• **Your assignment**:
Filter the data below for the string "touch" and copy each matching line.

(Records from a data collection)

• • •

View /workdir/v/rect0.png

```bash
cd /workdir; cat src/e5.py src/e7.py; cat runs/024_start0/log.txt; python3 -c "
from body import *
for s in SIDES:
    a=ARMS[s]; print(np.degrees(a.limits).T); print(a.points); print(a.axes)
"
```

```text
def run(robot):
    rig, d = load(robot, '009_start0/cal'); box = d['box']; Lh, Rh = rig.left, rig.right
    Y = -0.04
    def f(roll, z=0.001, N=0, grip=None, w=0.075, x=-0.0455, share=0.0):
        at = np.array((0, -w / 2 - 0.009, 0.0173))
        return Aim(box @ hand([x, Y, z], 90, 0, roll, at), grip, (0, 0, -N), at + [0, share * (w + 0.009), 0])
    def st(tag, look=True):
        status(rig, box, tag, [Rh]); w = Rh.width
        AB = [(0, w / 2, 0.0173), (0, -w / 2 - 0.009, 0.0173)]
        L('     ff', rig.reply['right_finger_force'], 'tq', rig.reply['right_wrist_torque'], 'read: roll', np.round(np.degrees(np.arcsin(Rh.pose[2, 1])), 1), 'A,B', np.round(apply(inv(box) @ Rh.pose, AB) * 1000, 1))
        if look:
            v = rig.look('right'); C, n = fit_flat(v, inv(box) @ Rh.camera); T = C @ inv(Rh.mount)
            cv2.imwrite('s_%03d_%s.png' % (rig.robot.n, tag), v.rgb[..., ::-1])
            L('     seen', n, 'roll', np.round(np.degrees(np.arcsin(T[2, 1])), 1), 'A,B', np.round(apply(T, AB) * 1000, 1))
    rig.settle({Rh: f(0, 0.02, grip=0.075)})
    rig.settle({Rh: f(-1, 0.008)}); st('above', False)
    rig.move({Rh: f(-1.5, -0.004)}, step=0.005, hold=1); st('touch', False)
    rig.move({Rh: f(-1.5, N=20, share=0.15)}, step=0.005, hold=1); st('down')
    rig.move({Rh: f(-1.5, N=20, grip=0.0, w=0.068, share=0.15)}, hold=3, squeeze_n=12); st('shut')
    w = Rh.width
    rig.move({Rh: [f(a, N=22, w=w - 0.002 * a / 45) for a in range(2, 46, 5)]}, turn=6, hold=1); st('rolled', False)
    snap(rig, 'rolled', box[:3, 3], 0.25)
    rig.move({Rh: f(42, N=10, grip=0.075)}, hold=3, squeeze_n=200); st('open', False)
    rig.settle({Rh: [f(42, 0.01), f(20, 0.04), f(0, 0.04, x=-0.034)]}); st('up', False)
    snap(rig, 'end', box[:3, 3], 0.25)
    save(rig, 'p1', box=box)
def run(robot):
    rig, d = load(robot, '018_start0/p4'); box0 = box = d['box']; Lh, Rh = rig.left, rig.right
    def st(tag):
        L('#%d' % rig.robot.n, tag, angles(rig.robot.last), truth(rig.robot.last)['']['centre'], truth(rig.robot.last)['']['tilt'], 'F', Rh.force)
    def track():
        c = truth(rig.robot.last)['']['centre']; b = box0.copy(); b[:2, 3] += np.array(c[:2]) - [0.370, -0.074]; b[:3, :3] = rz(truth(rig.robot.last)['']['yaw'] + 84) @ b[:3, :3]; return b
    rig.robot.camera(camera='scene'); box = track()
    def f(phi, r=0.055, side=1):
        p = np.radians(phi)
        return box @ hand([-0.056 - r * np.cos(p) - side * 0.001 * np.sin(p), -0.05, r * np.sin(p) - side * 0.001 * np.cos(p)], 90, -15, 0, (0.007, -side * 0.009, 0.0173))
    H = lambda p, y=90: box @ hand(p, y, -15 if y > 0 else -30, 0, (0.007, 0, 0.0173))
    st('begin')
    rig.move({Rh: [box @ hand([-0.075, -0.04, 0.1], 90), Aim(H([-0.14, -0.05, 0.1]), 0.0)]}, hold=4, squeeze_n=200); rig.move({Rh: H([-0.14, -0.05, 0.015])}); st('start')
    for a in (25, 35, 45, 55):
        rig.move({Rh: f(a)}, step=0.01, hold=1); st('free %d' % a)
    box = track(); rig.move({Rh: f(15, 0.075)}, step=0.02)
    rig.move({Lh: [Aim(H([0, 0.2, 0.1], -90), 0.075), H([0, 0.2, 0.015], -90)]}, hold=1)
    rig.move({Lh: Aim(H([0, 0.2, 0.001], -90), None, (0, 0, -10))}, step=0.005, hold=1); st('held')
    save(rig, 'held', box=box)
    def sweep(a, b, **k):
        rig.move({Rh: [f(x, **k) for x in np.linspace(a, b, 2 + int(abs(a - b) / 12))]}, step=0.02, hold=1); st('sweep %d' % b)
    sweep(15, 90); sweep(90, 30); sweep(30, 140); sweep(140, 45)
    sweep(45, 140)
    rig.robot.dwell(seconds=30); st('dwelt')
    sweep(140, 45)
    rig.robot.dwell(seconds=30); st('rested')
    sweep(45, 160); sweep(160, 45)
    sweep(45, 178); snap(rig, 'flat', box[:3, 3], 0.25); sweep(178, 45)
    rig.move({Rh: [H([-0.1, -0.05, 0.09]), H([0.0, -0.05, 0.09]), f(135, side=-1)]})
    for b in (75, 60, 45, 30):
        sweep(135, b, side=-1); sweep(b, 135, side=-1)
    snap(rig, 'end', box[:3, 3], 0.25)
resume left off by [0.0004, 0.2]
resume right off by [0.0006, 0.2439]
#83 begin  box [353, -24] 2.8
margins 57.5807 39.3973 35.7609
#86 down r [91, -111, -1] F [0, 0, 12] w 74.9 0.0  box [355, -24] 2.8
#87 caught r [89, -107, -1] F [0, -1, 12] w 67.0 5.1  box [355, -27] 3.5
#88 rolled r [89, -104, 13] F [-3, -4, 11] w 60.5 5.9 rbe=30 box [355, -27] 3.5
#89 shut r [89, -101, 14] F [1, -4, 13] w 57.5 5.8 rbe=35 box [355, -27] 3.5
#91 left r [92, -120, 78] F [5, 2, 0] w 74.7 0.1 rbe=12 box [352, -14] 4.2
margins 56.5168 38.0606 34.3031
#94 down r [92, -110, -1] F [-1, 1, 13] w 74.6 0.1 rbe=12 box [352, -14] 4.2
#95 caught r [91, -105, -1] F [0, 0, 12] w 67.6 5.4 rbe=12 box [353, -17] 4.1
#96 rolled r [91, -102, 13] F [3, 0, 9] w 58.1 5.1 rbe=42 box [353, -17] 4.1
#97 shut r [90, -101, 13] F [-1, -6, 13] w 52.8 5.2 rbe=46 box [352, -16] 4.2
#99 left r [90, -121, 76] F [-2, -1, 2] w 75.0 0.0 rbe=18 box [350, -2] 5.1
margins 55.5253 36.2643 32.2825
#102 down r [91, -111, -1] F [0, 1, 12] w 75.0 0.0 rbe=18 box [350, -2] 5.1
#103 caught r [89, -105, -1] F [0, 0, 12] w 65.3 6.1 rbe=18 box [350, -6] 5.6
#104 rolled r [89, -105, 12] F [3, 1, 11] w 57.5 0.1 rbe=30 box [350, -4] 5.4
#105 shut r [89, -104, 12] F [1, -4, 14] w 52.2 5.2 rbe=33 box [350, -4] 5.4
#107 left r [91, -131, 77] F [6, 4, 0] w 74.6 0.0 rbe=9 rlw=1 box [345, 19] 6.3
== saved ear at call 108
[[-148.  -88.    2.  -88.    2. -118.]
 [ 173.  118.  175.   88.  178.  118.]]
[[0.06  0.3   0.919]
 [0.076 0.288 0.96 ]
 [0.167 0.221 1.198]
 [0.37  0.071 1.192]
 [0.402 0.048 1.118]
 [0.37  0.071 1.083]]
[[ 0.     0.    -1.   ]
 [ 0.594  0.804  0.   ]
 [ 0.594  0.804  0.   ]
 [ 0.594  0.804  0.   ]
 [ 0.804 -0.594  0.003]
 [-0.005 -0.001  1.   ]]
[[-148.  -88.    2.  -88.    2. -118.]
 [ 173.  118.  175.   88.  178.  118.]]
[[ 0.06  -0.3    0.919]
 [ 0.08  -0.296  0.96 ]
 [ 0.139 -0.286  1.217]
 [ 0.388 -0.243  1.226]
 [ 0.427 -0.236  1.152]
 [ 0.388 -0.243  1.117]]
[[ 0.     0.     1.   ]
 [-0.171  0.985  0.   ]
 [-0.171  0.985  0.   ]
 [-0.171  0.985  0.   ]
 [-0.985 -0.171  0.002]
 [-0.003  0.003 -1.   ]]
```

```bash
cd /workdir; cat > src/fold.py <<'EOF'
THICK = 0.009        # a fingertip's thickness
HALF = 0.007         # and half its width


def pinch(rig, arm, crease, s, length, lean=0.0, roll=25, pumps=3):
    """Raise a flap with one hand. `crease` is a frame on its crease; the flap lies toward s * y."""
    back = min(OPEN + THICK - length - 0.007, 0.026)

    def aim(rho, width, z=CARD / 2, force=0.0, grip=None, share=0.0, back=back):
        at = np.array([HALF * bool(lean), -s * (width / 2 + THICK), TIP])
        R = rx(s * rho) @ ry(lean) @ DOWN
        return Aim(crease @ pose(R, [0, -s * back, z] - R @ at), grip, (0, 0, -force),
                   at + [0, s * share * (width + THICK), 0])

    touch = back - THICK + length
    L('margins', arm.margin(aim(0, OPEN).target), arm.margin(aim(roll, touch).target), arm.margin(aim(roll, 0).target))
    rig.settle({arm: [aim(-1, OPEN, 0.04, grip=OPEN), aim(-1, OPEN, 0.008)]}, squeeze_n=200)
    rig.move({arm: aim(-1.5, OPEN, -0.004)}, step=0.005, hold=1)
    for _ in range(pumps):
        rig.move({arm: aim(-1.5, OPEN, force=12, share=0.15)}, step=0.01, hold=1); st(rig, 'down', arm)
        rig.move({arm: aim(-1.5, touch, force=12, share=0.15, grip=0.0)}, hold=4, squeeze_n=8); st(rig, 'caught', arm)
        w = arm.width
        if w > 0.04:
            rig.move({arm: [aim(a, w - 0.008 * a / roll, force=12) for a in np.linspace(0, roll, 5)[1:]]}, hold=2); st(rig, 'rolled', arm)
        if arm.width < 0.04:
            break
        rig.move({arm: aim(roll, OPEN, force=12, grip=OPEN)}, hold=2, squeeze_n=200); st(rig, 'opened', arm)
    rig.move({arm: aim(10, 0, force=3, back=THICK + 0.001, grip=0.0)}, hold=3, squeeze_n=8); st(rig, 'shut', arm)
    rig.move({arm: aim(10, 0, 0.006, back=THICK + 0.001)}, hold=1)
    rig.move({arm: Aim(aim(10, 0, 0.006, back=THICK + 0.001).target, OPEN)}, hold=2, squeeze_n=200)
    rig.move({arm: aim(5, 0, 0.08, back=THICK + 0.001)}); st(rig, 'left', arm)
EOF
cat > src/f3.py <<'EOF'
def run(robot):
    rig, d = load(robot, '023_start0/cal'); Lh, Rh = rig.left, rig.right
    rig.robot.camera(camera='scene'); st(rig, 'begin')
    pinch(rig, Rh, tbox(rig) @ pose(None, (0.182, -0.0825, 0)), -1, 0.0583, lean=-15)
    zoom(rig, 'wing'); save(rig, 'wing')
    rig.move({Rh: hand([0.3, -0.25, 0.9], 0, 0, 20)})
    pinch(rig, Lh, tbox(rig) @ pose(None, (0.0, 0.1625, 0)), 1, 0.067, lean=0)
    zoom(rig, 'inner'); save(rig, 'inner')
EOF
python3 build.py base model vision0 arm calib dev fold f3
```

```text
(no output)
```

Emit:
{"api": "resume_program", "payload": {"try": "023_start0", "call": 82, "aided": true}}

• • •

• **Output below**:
    rig.move({Rh: f(-1.5, -0.004)}, step=0.005, hold=1); st('touch', False)
    touch = back - THICK + length
    L('margins', arm.margin(aim(0, OPEN).target), arm.margin(aim(roll, touch).target), arm.margin(aim(roll, 0).target))
        rig.move({arm: aim(-1.5, touch, force=12, share=0.15, grip=0.0)}, hold=4, squeeze_n=8); st(rig, 'caught', arm)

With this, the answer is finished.